The Volt will be the choice for someone whose commute is a bit longer and who does need seating for five on occasion or the 42.8 cubic ft cargo carrying capacity that the Energi offers. A true all electric EV for someone who is very confident that their need will not exceed the range (such as because they have a second family car that suffices for those needs) and who values the benefits of no oil change or ICE maintenance more than I do. Someone who travels 350 miles a day should get a diesel methinks.
The tech will get better and cheaper. BUt I do think Chronos is right: PHEVs are the transitional state. And the more of us who use those the better it is for those who use regular gas cars as we help decrease demand relative to supply.

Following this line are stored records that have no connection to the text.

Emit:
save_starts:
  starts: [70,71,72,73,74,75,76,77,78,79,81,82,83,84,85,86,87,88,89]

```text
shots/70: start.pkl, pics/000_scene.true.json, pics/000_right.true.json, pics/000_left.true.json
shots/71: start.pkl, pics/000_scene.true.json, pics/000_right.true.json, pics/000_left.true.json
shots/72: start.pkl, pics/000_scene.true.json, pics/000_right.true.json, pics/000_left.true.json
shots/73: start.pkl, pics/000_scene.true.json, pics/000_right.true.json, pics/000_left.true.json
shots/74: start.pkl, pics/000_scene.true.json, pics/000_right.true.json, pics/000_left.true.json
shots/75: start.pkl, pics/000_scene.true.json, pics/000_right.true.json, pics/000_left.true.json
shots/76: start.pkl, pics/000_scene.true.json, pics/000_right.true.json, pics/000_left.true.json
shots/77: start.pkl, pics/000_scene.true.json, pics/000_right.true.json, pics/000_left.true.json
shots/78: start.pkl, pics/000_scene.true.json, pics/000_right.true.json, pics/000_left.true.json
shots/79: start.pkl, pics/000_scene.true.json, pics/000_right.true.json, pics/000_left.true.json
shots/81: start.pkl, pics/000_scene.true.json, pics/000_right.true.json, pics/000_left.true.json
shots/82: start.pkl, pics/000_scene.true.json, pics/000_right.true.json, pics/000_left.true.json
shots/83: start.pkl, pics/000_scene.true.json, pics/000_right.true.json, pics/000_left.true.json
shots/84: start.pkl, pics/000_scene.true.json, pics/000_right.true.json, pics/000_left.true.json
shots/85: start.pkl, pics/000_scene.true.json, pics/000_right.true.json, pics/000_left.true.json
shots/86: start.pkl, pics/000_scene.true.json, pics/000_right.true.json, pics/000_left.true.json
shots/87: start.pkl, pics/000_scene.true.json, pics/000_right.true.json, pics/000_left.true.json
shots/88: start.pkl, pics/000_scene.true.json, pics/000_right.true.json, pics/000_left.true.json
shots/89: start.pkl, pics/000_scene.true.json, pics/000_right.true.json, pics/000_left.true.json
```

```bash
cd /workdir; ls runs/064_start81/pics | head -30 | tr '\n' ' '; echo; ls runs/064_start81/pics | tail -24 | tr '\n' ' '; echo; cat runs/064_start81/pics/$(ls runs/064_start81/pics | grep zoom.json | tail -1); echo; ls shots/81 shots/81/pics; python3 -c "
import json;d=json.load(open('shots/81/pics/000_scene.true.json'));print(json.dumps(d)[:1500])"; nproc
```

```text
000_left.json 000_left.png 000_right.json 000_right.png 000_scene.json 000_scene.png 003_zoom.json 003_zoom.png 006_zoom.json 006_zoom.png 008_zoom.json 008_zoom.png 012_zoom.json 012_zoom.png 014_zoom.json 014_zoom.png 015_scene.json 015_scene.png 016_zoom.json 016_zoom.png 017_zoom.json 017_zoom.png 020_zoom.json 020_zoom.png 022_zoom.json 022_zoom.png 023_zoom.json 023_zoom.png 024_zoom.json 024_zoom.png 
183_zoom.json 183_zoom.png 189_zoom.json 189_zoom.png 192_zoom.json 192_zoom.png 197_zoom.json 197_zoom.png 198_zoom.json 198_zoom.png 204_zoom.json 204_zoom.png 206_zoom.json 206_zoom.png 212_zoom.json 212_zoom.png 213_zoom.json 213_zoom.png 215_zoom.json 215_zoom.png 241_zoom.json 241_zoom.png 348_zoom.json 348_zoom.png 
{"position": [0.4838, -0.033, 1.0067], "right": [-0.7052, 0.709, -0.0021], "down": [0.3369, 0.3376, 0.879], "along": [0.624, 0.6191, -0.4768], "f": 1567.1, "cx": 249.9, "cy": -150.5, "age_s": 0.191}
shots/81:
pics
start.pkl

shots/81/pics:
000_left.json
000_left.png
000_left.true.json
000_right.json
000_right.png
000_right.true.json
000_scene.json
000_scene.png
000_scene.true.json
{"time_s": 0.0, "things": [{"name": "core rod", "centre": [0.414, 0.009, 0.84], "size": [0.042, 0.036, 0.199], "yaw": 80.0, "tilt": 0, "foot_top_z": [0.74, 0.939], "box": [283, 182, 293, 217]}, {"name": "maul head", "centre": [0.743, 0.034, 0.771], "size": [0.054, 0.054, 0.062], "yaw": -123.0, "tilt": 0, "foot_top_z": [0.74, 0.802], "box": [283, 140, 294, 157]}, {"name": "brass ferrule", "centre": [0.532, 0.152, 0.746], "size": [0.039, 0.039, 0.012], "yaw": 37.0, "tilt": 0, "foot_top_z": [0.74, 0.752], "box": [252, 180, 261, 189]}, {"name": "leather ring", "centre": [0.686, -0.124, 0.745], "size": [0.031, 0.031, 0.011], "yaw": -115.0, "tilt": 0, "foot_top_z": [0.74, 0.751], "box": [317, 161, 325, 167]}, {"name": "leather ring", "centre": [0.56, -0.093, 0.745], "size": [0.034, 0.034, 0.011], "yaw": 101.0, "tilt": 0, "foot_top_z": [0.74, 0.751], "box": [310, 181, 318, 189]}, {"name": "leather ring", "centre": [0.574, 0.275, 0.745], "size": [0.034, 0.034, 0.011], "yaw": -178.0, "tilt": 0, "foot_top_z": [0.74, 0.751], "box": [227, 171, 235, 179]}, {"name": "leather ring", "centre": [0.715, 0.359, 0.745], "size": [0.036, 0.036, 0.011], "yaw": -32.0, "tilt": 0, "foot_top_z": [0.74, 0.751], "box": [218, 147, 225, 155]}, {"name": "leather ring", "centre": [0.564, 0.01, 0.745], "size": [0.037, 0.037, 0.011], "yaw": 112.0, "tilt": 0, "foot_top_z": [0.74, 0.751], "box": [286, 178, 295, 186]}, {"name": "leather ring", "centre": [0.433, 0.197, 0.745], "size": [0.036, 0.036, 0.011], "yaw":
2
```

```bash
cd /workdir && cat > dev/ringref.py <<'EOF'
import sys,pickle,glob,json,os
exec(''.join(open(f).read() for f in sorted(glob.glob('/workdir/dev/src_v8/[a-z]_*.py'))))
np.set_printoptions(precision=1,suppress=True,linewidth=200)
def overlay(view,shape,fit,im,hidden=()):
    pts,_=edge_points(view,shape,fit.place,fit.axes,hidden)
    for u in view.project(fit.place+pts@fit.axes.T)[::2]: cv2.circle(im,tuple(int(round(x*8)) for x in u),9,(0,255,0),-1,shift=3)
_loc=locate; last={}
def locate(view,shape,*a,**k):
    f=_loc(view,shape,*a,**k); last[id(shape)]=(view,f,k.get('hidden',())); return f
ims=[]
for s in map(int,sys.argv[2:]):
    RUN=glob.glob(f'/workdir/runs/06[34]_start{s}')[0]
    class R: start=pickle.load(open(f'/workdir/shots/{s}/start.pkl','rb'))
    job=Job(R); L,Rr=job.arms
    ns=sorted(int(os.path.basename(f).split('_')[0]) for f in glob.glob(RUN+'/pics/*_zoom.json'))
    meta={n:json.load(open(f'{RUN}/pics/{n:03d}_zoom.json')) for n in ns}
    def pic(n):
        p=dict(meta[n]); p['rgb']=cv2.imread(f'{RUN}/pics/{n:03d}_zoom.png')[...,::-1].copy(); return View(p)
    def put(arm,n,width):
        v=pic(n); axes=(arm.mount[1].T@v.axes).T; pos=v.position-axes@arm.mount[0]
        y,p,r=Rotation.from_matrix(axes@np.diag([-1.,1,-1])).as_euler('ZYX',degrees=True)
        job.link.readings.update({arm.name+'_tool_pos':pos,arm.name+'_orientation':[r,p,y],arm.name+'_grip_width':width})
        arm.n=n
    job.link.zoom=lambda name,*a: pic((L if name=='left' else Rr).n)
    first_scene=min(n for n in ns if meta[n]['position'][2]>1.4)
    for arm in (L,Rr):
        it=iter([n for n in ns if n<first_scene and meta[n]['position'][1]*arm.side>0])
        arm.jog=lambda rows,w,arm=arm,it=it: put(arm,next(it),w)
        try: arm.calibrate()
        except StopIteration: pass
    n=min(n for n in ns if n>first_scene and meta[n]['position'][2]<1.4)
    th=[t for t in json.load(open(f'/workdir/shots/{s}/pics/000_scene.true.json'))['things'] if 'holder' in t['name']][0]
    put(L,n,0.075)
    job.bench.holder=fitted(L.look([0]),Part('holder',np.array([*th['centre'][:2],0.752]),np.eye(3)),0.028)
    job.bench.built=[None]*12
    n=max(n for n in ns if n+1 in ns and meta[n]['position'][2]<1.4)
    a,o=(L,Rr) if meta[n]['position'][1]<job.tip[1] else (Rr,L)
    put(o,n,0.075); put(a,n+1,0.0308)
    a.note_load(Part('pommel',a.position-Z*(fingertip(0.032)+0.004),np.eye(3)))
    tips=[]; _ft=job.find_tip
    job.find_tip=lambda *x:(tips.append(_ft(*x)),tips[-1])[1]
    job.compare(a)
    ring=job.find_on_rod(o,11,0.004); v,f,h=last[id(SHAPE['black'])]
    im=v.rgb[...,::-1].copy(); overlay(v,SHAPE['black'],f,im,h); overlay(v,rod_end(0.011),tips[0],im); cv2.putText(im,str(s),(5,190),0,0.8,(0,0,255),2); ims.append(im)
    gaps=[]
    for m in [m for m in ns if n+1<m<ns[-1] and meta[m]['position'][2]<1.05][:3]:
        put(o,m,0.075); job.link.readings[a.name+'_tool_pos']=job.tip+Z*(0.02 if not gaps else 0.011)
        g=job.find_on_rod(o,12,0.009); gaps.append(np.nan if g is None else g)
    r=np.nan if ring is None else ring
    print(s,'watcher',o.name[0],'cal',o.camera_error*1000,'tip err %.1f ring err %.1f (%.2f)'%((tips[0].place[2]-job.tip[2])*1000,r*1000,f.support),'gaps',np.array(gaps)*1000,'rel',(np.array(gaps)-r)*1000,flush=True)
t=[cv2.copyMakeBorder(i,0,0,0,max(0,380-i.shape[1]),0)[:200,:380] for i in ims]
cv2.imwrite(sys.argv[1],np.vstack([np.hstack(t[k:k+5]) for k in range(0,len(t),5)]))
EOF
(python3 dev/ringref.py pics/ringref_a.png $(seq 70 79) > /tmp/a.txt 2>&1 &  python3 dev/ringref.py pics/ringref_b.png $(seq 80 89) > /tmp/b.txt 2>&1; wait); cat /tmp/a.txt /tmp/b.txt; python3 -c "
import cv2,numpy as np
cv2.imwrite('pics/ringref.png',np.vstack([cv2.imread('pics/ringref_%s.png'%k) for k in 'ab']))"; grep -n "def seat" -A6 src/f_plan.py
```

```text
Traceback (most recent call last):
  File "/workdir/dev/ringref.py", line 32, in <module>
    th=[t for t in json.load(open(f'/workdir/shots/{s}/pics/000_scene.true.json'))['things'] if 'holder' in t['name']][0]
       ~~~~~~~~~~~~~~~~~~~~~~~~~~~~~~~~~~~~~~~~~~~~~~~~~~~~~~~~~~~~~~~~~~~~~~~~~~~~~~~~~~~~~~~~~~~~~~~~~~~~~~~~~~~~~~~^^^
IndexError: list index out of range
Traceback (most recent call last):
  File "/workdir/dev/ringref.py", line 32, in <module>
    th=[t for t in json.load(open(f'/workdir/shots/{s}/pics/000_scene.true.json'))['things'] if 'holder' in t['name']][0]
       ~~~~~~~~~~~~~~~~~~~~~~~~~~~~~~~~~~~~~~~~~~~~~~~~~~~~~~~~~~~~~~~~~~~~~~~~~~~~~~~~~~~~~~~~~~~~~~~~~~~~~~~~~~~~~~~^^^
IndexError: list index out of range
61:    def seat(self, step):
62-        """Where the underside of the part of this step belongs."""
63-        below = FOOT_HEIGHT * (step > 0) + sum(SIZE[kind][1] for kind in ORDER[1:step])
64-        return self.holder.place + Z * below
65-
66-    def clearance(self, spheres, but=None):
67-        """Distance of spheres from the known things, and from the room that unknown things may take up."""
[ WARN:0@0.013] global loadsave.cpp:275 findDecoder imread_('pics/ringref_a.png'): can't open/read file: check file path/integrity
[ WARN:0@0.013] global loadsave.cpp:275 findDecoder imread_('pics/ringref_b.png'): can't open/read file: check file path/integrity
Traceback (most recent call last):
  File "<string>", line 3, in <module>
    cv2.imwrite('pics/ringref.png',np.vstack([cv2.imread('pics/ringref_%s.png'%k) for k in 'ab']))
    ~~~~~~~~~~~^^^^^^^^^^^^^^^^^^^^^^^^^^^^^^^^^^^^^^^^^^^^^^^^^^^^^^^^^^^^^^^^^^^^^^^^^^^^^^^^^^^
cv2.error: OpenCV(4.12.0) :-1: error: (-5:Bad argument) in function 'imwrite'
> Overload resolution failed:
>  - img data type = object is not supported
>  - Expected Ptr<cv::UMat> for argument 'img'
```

Win win.
The biggest downside to battery-electric cars is winter. Especially in the middle part of the country where sub-zero-F temps are not uncommon in February and March, battery power is all but useless in the bitter cold. You either need to have an ICE back-up for those days, or ultra-cap technology must become practical for energy storage. No one wants to be stuck in the middle of frozen Wisconsin dairyland with a car that simply will not run because it is too cold out. You might be able to borrow some body heat from the cows, but you will never get your dignity back.
Hell if I know, maybe distance. Maybe advances in making biofuels from algae will make the equivalent of a gallon of gasoline $0.50 (and since it is made from CO2 pulled from the atmosphere, it would be carbon neutral) and destroy the incentive to make electric cars.
because they will never be a full replacement for current transportation use (towing capacity issues for one). They will however become a substantial replacement for fossil fueled vehicles as they become competitive. It’s really a function of battery technology.
It takes 13,000 watts to charge a Volt which gets you 45 miles on a charge when it’s nice out. 4 square meters of solar cells would produce abut 700 watts an hour on average. It would take over 18 hrs to charge up the car. So unless the owner works at night (allowing for daytime charging) and only drives to the mailbox at the end of the driveway, I don’t see a couple of square meters of solar sells as doing much good.